Il fut un temps où les États-Unis exportaient des rêves, des start-ups et des IPA artisanales. Aujourd’hui, ils exportent… leurs brasseries. La récente décision de deux institutions brassicoles américaines — dont la prestigieuse YeastLab Institute — de fuir le climat politique étouffant du pays de Trump vers le Canada, n’a rien d’anodin. Si certains y voient un saut entrepreneurial motivé par des aides fiscales ou un amour des hivers enneigés, il faut savoir lire entre les lignes de cette migration fermentée : quand les levures fuient, ce n’est pas juste une affaire de houblon, c’est le baromètre démocratique qui sonne l’alarme.

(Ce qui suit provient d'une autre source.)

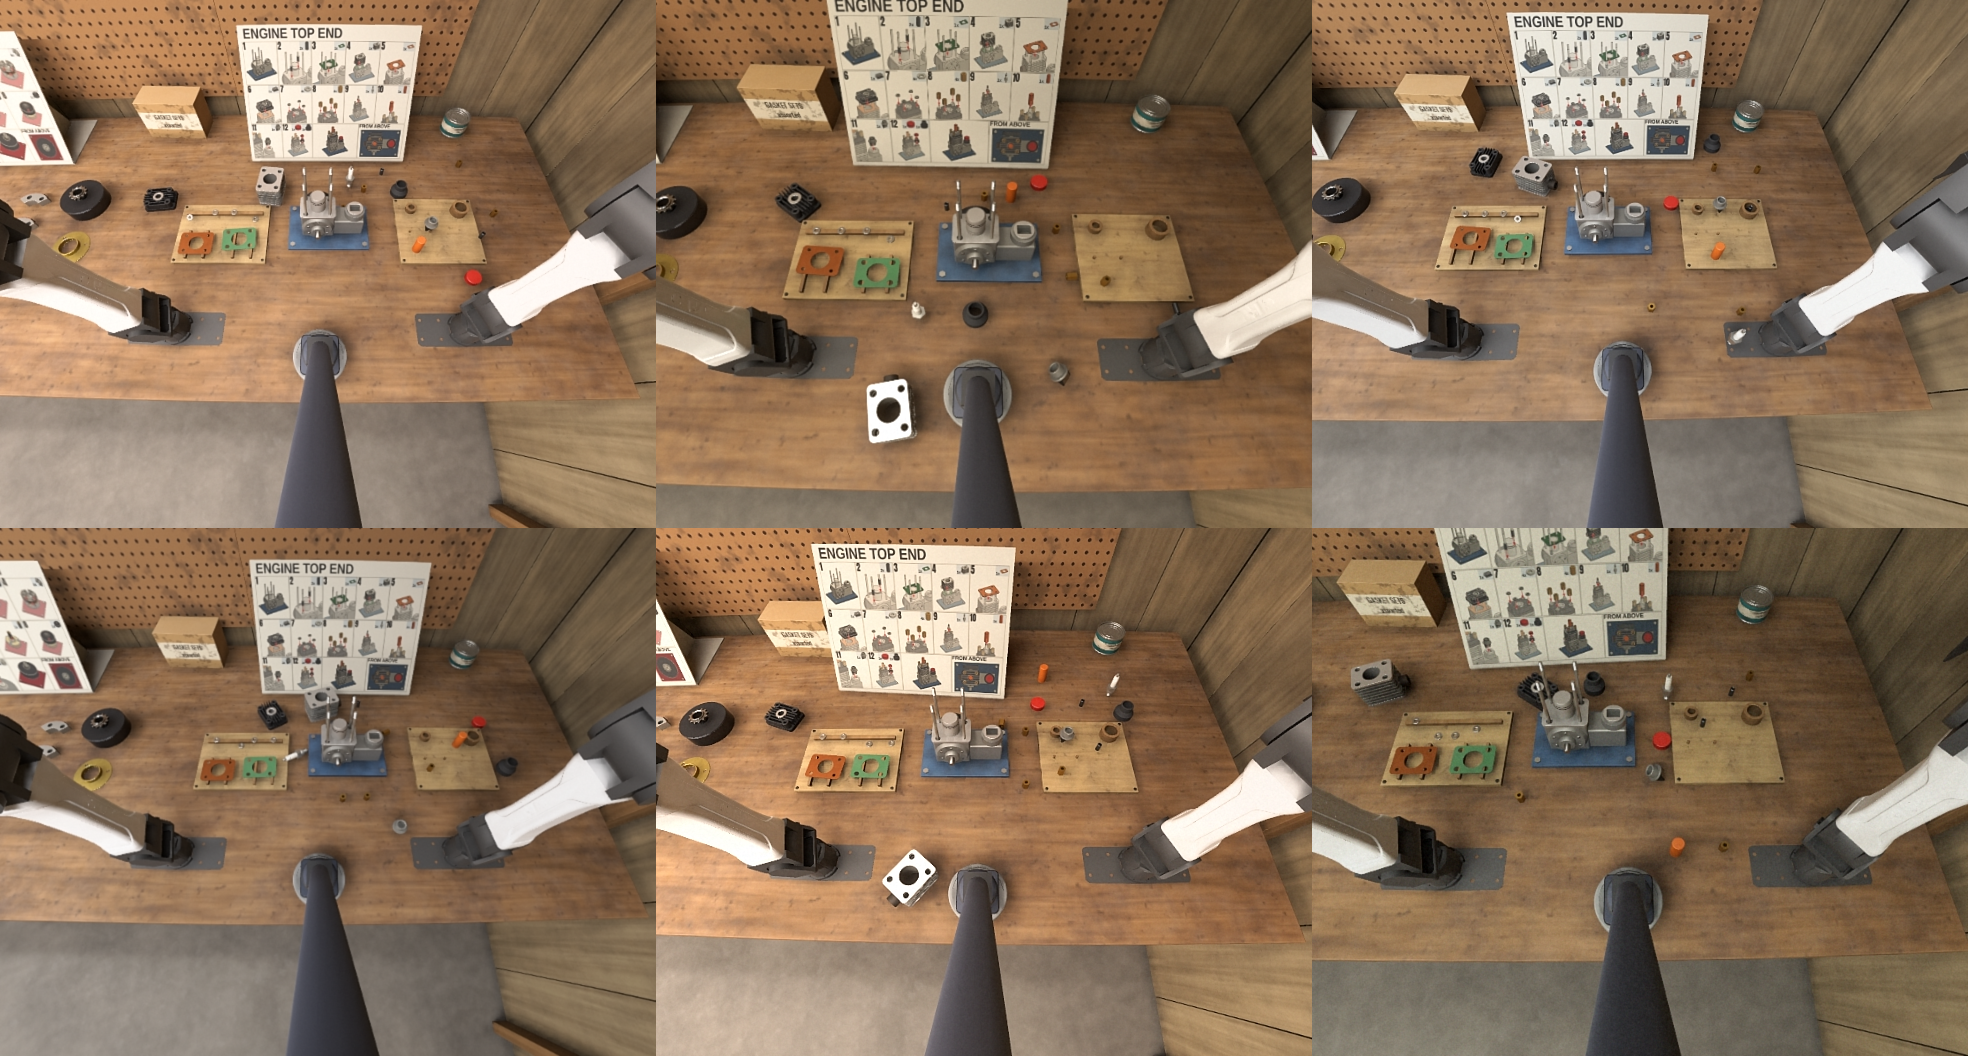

Les responsables de YeastLab, interrogés par la Canadian Applied Biology Review, parlent de « claustrophobie scientifique » aux États-Unis : pressions idéologiques sur la recherche, censure feutrée, financement conditionné… Les décisions de relocalisation ne sont donc pas qu’économiques. Elles disent la difficulté croissante de créer dans un climat où le savoir est constamment relu par le prisme d’un nationalisme revanchard. Montréal devient ici plus qu’un déménagement logistique : c’est un geste politique — un acte de résistance mousseuse face à l’obscurantisme en col blanc.
Ce phénomène ne se limite pas à la bière. Depuis l’élection de figures populistes en Occident (Trump 2.0, mais aussi Wilders, Abascal…), on observe un déplacement d’instituts de recherche vers des terres perçues comme plus stables intellectuellement. Des think tanks climatiques quittent la Floride pour le Costa Rica ; des laboratoires d’IA pakistanais choisissent Berlin plutôt que Boston. Nous assistons à une reconfiguration migratoire où les lieux de savoir deviennent, eux aussi, réfugiés.
Le Canada, avec son bilinguisme doux et ses politiques scientifiques proactives, en sort grandi. Il devient ce que l’Europe peinait à incarner : une terre-cocon pour les cerveaux exilés du global North. Cette « brain asylum », souvent portée par une société civile très mobilisée, rappelle les années 30, lorsque des penseurs allemands ou juifs fuyaient le nazisme pour Harvard. En 2025, la direction semble inversée. Manger un sandwich à la dinde dans une microbrasserie de Montréal peut désormais rimer avec défense de la liberté académique.
Alors, que reste-t-il aux États-Unis ? Des drapeaux et des slogans, pendant que leurs talents fermentent ailleurs. Ce mouvement global des intelligences en quête d’oxygène doit nous alerter. Car si la bière et la biologie deviennent les nouvelles frontières d’un asile intellectuel, c’est que la science — comme les migrant·es, les artistes et les minorités — a besoin d’un droit d’exil. Préservons-le, de la fermentation aux idées.